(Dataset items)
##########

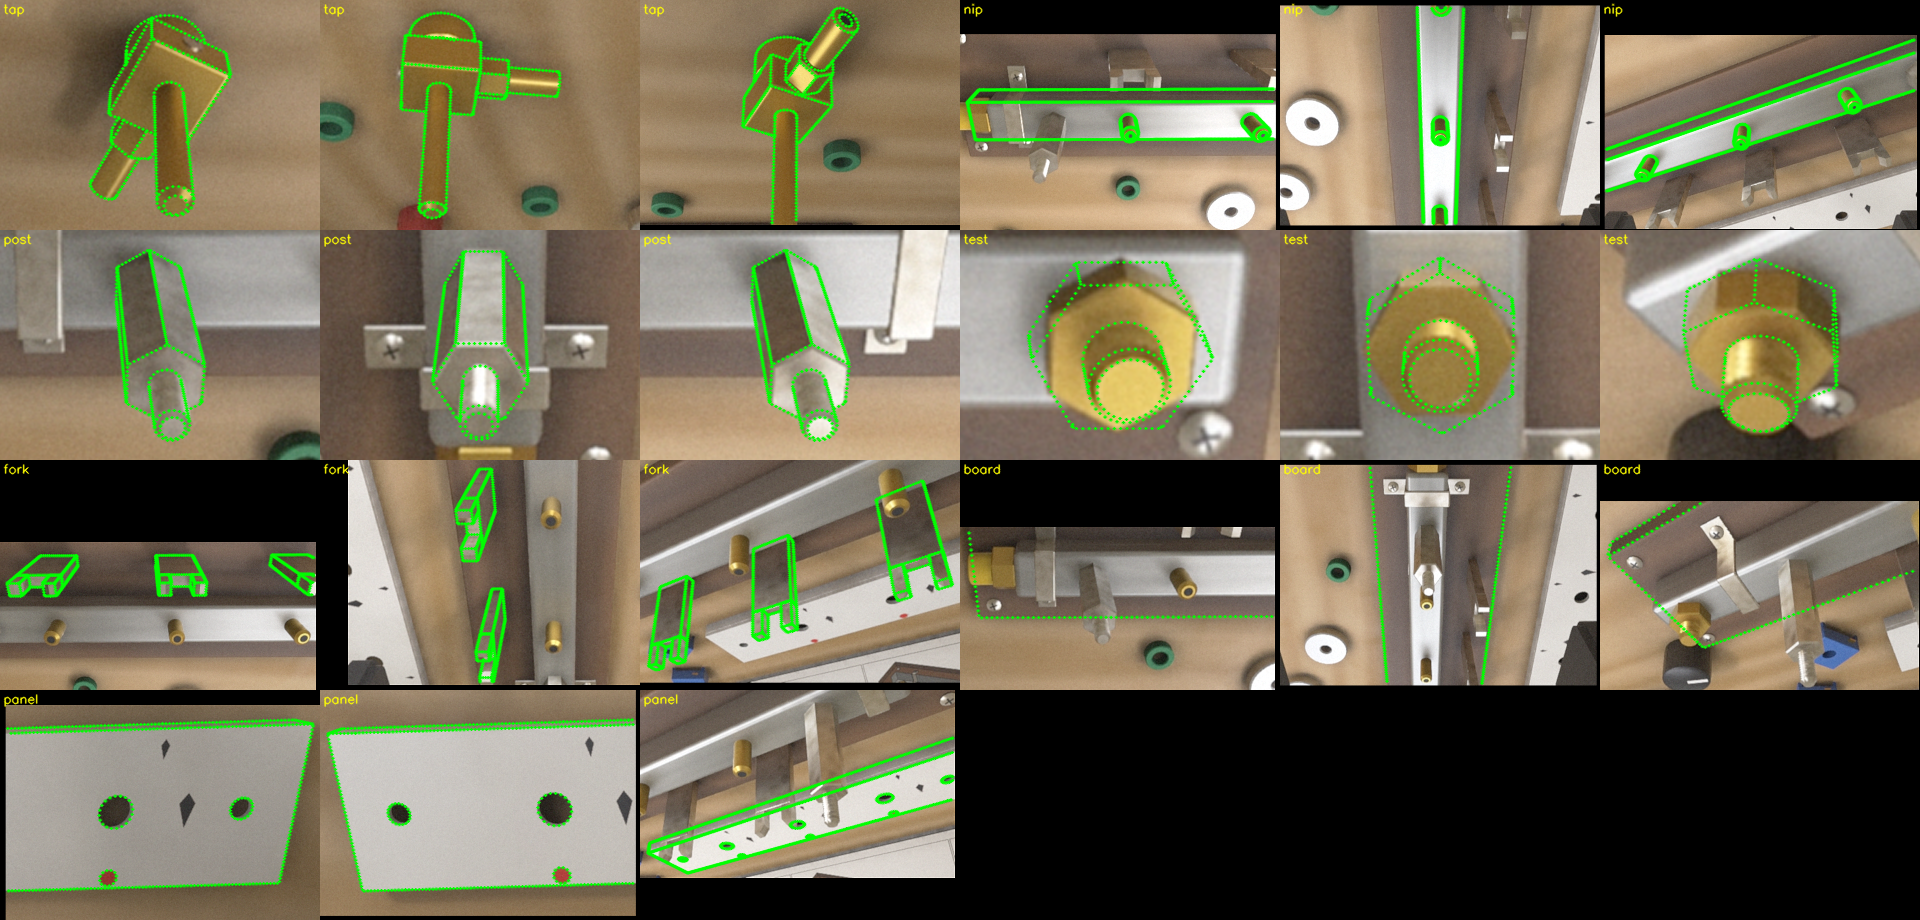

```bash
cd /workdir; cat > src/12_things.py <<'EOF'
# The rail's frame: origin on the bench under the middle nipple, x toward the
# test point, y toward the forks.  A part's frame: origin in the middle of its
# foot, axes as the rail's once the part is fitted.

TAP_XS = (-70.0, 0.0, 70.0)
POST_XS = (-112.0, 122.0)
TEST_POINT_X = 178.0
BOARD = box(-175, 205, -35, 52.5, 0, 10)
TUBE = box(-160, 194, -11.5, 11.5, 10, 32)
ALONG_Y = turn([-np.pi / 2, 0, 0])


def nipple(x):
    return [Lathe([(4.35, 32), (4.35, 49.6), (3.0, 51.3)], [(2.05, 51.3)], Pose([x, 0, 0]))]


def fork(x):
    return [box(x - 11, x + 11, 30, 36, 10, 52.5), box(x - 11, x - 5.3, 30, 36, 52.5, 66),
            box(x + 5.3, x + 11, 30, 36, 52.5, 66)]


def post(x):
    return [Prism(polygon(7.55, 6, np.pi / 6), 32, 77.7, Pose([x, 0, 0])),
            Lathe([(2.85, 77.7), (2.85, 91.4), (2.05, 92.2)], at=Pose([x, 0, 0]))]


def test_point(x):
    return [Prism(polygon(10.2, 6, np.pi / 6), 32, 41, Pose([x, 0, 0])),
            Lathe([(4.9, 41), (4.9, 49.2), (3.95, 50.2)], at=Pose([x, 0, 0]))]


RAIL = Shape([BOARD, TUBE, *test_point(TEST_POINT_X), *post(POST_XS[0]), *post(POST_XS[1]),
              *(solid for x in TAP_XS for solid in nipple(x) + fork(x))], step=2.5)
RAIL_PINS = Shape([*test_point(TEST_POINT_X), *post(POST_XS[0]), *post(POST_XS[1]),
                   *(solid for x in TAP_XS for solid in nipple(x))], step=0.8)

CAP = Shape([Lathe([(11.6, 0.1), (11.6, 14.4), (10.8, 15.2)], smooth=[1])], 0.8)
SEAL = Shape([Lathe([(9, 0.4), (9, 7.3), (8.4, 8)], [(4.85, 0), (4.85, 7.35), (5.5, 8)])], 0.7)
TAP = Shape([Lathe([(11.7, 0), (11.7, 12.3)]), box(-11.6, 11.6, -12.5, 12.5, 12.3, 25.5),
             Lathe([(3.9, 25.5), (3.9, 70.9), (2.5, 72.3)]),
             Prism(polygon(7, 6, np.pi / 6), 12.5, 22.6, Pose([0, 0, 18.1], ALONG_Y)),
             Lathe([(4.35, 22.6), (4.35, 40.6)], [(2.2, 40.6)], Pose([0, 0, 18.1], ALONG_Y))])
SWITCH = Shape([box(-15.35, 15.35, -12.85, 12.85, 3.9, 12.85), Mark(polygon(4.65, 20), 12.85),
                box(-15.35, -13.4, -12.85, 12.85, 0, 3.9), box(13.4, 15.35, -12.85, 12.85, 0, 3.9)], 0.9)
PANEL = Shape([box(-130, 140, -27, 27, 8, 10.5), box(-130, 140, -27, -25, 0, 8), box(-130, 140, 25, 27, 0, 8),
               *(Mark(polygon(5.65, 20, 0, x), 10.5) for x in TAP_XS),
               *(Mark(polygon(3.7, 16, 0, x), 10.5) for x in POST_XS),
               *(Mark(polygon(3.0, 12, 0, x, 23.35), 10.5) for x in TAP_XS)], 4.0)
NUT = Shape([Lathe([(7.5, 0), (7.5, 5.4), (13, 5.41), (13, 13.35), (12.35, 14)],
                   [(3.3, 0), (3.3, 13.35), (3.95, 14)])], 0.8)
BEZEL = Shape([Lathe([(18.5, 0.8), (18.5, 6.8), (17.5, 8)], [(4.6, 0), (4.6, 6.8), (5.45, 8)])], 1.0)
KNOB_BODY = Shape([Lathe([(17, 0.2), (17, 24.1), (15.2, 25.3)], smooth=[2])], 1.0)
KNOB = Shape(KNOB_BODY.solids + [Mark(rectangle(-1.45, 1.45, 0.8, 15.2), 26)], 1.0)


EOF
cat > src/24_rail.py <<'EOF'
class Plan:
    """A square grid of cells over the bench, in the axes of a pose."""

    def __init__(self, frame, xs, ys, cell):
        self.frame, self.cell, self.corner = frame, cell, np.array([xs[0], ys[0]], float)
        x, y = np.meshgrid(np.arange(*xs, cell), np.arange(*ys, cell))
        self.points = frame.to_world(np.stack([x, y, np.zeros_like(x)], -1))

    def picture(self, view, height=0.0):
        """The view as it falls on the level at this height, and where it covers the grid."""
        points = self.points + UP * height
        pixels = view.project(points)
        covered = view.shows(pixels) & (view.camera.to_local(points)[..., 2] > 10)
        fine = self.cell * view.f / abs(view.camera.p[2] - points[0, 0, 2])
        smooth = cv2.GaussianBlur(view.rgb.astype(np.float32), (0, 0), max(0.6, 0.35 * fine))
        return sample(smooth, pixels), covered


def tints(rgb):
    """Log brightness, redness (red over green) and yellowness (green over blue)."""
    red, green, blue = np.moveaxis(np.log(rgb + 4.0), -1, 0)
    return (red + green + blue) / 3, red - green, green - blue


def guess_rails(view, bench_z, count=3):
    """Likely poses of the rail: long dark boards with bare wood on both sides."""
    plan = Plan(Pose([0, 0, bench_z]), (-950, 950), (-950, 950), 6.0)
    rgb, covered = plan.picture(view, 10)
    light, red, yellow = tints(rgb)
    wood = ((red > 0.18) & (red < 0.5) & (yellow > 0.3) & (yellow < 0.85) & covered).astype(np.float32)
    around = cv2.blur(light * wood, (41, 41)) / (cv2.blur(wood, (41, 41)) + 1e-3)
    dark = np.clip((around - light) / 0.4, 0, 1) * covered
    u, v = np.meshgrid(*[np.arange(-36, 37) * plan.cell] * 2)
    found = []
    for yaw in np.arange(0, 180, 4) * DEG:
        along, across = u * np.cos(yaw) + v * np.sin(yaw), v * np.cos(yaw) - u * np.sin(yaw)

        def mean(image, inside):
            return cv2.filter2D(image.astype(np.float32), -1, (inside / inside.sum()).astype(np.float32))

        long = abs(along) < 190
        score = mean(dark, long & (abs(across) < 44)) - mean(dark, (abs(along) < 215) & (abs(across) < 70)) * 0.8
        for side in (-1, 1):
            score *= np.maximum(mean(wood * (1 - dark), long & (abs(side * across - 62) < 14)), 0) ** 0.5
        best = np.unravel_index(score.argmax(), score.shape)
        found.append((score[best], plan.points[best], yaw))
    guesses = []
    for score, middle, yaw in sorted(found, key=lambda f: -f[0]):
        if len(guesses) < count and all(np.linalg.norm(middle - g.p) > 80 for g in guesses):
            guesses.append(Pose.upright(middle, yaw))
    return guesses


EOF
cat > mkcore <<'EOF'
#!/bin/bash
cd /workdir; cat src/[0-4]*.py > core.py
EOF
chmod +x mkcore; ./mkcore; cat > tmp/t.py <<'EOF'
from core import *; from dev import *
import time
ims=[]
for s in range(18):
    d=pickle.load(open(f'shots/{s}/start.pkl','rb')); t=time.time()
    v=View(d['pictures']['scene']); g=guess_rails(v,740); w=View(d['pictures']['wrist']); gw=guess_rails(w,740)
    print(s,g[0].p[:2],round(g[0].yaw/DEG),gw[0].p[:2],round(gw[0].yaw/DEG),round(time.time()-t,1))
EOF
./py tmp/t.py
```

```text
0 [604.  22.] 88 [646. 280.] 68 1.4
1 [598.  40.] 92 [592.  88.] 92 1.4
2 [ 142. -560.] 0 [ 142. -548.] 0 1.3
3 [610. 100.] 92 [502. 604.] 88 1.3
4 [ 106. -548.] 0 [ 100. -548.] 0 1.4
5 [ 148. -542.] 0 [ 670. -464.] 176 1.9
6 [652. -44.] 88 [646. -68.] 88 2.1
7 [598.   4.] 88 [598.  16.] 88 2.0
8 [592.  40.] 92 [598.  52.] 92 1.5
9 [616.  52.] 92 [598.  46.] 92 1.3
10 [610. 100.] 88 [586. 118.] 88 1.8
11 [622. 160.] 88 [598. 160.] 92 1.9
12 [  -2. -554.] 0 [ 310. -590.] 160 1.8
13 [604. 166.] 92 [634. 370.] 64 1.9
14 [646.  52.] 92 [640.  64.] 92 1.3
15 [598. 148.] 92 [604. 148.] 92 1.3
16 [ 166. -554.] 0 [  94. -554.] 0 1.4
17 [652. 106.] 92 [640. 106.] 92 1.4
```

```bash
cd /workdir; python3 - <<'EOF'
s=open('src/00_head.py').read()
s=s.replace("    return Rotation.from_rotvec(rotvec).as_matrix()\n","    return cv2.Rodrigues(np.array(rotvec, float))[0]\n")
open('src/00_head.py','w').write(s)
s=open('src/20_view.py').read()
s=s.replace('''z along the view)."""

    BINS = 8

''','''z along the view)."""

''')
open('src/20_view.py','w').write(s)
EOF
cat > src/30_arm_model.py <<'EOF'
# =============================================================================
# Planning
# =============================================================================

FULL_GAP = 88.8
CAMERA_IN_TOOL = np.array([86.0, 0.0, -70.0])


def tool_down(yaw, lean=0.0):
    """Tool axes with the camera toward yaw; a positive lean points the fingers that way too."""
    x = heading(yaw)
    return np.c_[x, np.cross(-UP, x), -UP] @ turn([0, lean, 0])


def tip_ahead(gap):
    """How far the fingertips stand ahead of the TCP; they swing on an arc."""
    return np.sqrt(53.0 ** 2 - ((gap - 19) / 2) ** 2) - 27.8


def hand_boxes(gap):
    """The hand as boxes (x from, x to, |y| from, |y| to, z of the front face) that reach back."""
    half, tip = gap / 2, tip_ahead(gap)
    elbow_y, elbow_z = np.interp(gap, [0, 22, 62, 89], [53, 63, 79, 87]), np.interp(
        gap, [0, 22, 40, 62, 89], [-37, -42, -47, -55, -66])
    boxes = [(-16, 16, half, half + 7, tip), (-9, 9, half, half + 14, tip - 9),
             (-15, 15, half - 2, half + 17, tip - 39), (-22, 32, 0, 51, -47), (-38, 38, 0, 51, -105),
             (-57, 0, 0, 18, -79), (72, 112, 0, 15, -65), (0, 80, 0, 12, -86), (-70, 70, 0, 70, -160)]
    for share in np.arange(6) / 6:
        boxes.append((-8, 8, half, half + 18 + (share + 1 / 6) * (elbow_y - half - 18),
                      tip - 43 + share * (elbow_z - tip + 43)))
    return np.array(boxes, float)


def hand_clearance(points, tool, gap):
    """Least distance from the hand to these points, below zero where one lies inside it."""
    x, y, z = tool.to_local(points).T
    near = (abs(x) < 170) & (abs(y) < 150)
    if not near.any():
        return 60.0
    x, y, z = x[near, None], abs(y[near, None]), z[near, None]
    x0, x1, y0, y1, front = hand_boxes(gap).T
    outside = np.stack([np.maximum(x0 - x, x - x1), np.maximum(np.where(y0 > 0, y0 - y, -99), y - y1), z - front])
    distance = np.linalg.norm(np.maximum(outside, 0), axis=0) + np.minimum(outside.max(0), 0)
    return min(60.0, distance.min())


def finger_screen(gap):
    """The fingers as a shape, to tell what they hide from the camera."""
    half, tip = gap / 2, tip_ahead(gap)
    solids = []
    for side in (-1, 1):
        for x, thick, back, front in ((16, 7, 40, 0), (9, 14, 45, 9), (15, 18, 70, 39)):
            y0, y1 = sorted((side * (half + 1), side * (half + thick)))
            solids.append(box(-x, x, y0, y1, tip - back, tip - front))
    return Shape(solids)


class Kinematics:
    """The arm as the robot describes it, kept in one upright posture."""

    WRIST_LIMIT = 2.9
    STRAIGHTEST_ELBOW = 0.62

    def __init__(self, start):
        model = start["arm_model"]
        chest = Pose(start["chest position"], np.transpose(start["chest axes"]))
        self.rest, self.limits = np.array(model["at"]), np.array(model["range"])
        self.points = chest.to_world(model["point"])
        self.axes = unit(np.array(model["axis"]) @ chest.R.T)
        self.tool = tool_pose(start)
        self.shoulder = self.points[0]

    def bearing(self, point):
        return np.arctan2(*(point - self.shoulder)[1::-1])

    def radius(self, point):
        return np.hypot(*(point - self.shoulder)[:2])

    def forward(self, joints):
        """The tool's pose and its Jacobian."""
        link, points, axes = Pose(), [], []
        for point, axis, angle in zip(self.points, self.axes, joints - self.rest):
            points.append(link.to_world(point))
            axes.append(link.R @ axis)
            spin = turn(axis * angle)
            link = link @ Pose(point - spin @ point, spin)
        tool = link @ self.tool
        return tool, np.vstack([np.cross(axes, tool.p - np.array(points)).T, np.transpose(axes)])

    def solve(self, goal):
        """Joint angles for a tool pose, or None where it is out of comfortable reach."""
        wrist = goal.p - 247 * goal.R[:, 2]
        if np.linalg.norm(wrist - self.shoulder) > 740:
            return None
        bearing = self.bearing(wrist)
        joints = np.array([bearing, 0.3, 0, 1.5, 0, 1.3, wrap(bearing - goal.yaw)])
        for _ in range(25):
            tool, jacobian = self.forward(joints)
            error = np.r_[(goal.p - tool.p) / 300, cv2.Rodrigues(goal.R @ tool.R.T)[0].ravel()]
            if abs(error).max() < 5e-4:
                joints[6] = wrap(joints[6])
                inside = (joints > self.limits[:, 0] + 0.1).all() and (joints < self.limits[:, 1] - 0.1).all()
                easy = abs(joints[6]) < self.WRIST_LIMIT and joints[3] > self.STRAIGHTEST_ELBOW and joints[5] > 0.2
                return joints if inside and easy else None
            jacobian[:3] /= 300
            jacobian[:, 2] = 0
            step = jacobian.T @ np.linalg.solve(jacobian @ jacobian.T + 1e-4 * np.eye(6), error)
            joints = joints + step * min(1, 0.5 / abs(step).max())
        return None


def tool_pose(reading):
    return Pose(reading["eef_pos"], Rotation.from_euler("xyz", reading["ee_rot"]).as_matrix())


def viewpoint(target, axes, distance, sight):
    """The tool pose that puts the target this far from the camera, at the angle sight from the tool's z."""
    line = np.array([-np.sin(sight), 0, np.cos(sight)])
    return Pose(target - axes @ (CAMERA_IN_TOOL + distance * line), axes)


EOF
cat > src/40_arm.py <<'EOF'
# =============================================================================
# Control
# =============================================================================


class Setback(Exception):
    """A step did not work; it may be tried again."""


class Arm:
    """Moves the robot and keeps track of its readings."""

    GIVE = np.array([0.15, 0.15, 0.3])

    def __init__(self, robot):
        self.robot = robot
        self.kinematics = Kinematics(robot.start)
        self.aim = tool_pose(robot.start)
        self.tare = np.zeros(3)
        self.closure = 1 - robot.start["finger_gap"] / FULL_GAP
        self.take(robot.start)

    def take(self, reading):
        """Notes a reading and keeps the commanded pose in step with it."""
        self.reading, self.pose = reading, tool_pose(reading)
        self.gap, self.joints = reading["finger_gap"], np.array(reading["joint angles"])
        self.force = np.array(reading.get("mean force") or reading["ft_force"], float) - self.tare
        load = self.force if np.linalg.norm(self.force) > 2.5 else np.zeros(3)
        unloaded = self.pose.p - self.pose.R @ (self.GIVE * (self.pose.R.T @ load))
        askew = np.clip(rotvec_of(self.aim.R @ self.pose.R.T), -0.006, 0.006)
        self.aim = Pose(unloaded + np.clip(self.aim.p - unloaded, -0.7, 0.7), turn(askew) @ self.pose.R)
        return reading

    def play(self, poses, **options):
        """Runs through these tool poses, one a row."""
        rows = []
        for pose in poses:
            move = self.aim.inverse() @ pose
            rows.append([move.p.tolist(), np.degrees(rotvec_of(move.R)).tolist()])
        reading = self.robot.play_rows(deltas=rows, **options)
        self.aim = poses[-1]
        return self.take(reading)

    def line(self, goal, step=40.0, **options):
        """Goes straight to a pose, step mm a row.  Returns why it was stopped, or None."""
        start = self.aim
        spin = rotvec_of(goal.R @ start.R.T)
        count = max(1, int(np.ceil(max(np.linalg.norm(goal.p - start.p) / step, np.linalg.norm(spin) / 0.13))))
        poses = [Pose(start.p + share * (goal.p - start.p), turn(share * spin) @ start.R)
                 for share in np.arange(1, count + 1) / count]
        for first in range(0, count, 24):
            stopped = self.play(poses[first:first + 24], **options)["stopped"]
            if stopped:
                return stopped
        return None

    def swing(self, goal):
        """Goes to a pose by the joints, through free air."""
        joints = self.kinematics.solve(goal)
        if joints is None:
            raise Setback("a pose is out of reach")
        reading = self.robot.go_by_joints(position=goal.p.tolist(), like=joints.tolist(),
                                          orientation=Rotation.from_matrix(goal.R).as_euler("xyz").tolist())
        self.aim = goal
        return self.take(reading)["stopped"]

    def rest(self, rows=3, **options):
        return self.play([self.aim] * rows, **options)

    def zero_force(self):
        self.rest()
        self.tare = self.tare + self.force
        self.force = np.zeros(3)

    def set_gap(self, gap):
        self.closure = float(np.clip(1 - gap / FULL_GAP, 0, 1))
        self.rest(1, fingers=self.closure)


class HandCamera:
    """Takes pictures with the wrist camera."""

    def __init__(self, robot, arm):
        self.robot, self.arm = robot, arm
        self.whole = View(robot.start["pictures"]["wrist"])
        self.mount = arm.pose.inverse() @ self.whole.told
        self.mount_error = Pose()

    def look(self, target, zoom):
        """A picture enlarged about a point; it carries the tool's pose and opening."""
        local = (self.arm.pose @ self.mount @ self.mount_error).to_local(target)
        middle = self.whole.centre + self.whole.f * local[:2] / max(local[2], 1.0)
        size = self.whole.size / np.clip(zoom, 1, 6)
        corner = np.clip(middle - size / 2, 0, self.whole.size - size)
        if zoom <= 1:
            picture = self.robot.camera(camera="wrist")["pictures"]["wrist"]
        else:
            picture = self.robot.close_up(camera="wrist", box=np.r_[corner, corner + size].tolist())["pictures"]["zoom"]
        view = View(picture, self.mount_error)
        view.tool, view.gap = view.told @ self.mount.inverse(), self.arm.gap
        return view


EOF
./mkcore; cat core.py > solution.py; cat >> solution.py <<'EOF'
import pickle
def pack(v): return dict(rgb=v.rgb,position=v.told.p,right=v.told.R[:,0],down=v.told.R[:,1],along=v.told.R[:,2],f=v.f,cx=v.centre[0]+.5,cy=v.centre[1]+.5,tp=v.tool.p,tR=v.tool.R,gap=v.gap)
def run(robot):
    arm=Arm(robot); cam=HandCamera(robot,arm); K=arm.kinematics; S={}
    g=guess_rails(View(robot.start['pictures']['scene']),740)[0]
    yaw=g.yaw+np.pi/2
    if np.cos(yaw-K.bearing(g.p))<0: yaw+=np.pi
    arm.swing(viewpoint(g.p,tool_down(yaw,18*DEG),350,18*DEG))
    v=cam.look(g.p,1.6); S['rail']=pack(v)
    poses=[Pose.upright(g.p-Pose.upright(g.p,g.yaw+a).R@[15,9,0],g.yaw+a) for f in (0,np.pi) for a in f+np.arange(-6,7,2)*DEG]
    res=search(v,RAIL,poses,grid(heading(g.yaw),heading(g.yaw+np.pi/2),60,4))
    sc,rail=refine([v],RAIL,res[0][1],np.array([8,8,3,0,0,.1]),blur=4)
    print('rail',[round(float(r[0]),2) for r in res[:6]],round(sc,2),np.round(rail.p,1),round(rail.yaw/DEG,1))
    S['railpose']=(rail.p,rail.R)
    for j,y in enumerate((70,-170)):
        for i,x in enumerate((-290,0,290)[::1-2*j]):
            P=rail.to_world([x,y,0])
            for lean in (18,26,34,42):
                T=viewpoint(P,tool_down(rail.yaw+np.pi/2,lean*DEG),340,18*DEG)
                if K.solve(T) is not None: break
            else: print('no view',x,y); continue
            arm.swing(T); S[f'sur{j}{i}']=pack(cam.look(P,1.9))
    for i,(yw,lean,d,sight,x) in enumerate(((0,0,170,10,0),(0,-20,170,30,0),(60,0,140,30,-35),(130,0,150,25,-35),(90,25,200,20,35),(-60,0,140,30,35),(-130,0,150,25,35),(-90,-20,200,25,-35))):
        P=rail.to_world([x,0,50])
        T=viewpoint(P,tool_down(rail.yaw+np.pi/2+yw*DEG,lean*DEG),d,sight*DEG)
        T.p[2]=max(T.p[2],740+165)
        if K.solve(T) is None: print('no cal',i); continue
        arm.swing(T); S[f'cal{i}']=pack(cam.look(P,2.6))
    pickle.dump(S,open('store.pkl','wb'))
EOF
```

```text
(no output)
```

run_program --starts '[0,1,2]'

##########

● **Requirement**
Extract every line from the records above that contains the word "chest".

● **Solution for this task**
        chest = Pose(start["chest position"], np.transpose(start["chest axes"]))
        self.points = chest.to_world(model["point"])
        self.axes = unit(np.array(model["axis"]) @ chest.R.T)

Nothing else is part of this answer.